Sabtu 05 Sep 2026 09:40 WIB

Jelang Laga Persib, Legislator Tedy Rusmawan Dorong Akses Tol Gedebage Dioptimalkan

Aspirasi tersebut disampaikan Tedy pada rapat paripurna DPRD Jawa Barat.

Rep: Muhammad Taufik/ Red: Muhammad Hafil
Anggota DPRD Provinsi Jawa Barat daerah pemilihan (dapil) Kota Bandung-Cimahi, Tedy Rusmawan.
Foto: Muhammad Taufik/Republika
Anggota DPRD Provinsi Jawa Barat daerah pemilihan (dapil) Kota Bandung-Cimahi, Tedy Rusmawan.

REPUBLIKA.CO.ID,BANDUNG — Anggota DPRD Provinsi Jawa Barat daerah pemilihan (dapil) Kota Bandung-Cimahi, Tedy Rusmawan, menyampaikan aspirasi terkait persoalan kemacetan di kawasan Stadion Gelora Bandung Lautan Api (GBLA). Hal ini menjadi perhatiannya menjelang bergulirnya kompetisi Liga 1 2026/2027.

Aspirasi tersebut disampaikan Tedy melalui interupsi dalam rapat paripurna DPRD Jawa Barat, Jumat (5/9/2026).

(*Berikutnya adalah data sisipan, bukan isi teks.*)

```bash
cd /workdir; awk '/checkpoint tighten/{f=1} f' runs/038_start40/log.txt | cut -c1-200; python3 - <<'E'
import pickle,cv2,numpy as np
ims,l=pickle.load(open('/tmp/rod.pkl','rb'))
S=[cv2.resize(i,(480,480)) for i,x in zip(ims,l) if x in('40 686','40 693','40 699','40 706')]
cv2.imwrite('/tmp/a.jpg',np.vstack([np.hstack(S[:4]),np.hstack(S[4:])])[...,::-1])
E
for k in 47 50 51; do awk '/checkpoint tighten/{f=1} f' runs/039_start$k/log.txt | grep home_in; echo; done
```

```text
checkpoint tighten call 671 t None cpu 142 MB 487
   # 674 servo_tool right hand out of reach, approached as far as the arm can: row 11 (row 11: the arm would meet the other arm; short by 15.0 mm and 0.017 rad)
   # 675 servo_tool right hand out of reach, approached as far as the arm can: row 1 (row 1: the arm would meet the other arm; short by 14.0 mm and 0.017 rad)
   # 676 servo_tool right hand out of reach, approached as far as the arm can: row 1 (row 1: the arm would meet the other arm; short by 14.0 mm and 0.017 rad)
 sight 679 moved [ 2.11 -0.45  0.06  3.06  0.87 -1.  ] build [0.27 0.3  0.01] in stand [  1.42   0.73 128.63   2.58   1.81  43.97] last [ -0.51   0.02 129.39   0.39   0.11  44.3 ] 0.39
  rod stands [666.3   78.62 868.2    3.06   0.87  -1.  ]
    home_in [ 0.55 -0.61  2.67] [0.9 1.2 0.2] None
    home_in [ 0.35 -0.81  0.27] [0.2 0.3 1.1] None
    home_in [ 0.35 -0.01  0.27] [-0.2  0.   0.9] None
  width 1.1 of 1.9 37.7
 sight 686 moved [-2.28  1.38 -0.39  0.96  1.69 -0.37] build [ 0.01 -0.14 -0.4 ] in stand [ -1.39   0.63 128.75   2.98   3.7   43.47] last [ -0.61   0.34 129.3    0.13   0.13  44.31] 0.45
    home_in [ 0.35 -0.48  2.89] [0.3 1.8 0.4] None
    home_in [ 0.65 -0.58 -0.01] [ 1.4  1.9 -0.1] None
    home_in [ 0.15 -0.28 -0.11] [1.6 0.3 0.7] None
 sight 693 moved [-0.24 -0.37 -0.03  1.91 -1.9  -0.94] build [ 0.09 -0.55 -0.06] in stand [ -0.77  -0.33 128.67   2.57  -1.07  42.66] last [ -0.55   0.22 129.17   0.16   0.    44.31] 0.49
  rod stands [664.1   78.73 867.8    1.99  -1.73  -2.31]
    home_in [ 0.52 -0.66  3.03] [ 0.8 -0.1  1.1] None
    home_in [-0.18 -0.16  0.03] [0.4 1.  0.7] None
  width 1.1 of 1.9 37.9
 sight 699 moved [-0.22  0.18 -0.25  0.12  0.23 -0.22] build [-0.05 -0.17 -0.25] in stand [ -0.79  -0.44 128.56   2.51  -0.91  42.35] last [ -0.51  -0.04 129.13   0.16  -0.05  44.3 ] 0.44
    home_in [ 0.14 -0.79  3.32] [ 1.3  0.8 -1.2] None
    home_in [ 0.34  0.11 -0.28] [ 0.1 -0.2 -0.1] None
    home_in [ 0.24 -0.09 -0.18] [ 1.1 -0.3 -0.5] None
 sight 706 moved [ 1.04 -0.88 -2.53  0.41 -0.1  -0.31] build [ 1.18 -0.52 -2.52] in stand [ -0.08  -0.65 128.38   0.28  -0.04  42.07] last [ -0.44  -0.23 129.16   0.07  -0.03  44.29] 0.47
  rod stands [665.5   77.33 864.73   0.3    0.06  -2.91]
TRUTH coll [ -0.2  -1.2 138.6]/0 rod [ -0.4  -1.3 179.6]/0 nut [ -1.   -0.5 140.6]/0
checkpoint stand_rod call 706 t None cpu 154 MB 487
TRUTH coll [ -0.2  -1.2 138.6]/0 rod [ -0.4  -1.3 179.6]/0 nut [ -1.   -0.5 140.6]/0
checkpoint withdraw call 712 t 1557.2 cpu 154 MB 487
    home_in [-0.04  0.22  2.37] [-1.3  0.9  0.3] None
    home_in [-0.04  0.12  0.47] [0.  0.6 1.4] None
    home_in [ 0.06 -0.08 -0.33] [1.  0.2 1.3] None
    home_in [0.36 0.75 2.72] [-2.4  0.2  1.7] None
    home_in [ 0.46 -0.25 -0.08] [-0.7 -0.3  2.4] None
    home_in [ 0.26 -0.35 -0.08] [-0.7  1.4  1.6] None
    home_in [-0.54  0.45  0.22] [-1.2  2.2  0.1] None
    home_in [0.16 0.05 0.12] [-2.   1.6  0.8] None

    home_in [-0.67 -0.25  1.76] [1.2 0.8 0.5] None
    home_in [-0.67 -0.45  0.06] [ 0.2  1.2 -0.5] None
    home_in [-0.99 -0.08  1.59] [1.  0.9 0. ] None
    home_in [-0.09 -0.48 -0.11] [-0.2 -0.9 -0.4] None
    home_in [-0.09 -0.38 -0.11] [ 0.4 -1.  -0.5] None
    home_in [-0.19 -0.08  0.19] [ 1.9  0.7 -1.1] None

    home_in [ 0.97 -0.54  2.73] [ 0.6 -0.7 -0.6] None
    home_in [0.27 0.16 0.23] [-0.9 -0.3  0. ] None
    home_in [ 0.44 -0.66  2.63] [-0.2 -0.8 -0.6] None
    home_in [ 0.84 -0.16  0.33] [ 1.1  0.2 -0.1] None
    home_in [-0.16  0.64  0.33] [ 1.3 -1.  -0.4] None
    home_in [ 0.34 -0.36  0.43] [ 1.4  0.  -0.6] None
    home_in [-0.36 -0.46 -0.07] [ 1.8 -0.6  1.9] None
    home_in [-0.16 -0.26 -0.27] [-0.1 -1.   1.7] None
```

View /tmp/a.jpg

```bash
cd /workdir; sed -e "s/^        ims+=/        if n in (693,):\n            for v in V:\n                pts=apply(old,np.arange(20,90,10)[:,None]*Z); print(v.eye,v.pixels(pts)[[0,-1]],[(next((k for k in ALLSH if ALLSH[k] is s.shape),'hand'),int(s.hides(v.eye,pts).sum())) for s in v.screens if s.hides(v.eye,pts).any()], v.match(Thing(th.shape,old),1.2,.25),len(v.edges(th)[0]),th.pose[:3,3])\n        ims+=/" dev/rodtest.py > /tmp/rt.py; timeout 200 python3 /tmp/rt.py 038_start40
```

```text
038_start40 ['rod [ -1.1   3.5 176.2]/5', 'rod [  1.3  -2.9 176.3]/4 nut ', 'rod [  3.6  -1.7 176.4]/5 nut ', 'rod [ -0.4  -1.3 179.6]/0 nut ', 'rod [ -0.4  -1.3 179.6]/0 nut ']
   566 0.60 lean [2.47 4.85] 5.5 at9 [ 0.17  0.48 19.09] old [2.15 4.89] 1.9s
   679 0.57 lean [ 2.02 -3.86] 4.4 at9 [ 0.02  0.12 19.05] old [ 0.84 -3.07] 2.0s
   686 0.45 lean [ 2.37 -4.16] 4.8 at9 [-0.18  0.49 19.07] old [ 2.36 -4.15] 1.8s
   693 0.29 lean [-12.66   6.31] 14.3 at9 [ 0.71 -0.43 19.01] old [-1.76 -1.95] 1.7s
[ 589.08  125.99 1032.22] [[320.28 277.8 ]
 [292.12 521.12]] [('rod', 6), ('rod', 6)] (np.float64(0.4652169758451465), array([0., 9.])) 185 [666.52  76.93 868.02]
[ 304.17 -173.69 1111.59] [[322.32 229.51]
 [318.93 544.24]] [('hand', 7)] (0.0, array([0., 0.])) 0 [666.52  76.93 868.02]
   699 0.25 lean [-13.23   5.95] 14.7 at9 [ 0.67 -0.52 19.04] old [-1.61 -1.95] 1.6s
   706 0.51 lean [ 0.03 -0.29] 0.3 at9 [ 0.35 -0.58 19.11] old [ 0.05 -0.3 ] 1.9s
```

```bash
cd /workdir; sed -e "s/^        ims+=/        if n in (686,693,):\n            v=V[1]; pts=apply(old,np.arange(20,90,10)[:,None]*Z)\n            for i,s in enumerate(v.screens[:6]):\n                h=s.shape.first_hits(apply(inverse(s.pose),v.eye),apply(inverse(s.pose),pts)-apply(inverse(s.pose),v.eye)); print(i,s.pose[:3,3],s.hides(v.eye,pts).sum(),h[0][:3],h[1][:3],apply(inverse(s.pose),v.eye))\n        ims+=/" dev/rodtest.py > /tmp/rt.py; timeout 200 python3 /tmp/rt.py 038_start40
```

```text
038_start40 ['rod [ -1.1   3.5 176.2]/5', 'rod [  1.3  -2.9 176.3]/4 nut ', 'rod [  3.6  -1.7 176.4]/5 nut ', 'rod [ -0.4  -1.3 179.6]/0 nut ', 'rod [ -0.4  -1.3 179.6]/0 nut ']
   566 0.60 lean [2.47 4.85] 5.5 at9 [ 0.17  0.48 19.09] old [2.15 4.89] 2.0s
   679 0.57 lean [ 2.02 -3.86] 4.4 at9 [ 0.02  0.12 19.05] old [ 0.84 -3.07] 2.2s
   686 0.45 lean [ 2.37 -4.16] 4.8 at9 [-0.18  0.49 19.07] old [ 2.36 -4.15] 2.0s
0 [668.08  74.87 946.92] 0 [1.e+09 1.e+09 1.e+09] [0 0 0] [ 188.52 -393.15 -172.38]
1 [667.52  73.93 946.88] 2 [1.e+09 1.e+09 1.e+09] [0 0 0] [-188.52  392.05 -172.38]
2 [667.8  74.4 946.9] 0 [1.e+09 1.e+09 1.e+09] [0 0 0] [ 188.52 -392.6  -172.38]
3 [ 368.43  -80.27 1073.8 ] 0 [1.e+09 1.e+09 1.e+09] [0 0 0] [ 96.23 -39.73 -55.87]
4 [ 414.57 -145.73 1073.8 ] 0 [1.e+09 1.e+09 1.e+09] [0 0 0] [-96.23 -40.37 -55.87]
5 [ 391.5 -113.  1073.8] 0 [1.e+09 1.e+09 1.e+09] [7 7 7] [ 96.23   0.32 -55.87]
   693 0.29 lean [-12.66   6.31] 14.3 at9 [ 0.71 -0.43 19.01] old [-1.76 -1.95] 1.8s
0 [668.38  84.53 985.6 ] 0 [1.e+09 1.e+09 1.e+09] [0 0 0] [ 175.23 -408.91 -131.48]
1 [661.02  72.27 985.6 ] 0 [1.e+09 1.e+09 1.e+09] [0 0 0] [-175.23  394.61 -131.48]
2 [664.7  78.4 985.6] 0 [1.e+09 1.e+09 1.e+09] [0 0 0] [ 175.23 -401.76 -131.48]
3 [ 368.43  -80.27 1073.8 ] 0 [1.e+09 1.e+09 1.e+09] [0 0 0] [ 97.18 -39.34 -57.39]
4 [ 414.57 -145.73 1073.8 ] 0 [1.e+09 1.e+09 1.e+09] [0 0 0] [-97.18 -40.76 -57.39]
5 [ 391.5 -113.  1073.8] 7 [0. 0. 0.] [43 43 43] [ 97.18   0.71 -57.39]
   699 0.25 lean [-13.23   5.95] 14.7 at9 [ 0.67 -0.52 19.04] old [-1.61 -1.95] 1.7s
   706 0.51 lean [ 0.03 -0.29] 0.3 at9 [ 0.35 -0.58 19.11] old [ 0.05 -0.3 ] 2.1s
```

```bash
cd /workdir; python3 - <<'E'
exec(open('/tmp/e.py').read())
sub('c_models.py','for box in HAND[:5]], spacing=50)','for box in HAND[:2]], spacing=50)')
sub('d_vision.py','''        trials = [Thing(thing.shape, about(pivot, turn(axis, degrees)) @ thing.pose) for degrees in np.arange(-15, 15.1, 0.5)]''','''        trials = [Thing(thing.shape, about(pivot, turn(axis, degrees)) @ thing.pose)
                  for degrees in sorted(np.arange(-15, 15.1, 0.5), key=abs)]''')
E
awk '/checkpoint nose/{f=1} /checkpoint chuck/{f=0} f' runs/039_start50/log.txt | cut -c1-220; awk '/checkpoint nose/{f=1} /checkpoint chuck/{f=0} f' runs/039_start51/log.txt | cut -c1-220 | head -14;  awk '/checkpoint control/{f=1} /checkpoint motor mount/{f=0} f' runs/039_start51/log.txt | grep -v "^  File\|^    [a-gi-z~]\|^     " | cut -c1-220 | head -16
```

Ia meminta Pemerintah Provinsi Jawa Barat mengambil langkah konkret untuk mengantisipasi kepadatan lalu lintas, khususnya ketika Persib Bandung menjalani pertandingan kandang di Stadion GBLA.

Legislator dari PKS itu mengatakan Liga 1 akan mulai bergulir pada Ahad (6/9/2026), dengan Persib dijadwalkan menggunakan Stadion GBLA sebagai salah satu venue pertandingan. Menurut dia, persoalan kemacetan di kawasan stadion kerap menjadi keluhan masyarakat.

“Kami mengusulkan kepada Pemprov Jabar untuk membuat surat kepada Kementerian PU, BPJT, kemudian juga kepada Jasa Marga,” ujar Tedy dalam interupsinya.

Salah satu yang diusulkan adalah membuka kembali akses Tol Padaleunyi KM 151. Tedy menyebut akses tersebut sebenarnya telah tersedia dan pernah dimanfaatkan pada momentum tertentu. Ini termasuk periode Desember 2024 dan Natal 2025.

Menurut dia, fasilitas yang sudah tersedia tersebut sebaiknya dapat dioptimalkan untuk membantu mengurai kepadatan kendaraan menuju kawasan GBLA.

Selain KM 151, Tedy juga meminta pengoperasian akses Tol Padaleunyi KM 149 dioptimalkan. Ia menyoroti jam operasional akses tersebut yang saat ini masih terbatas pada pukul 06.00 hingga 10.00, sementara pertandingan Persib kerap berlangsung pada malam hari.

“Kita ketahui Persib ini sering main malam, jam 07.00 sampai jam 09.00. Mudah-mudahan surat yang disampaikan Pemprov Jabar ini secara khusus bisa menangani kemacetan di GBLA,” katanya.

Menanggapi aspirasi tersebut, Wakil Gubernur Jawa Barat Erwan Setiawan mengatakan Pemprov Jabar akan terlebih dahulu meminta surat dari PT Persib Bandung Bermartabat atau panitia pelaksana pertandingan sebagai dasar pengajuan kepada pemerintah pusat.

Erwan menilai pembukaan akses KM 151 perlu dikaji karena lokasinya yang sangat dekat dengan pintu masuk stadion. Terlebih, saat ini terdapat sejumlah titik pemeriksaan bagi penonton yang hendak memasuki kawasan GBLA.

“Kalau Tol 151 ini kan sudah sangat dekat sekali dengan pintu masuk ke stadion. Ini bisa menyebabkan kemacetan dan juga pemeriksaan yang sulit,” kata Erwan.

Karena itu, Erwan membuka kemungkinan mengoptimalkan akses Tol KM 149 dengan memperpanjang waktu operasionalnya hingga malam hari, terutama saat Persib menggelar pertandingan.

“Kemungkinan kita akan maksimalkan nanti yang 149 ini, tidak sampai jam 22.00, tapi bisa ditambah jamnya,” ujarnya.

Erwan menegaskan, langkah tersebut akan dikoordinasikan lebih lanjut dengan PT Persib atau panpel sebelum Pemprov Jabar menyurati Kementerian PU dan BPJT.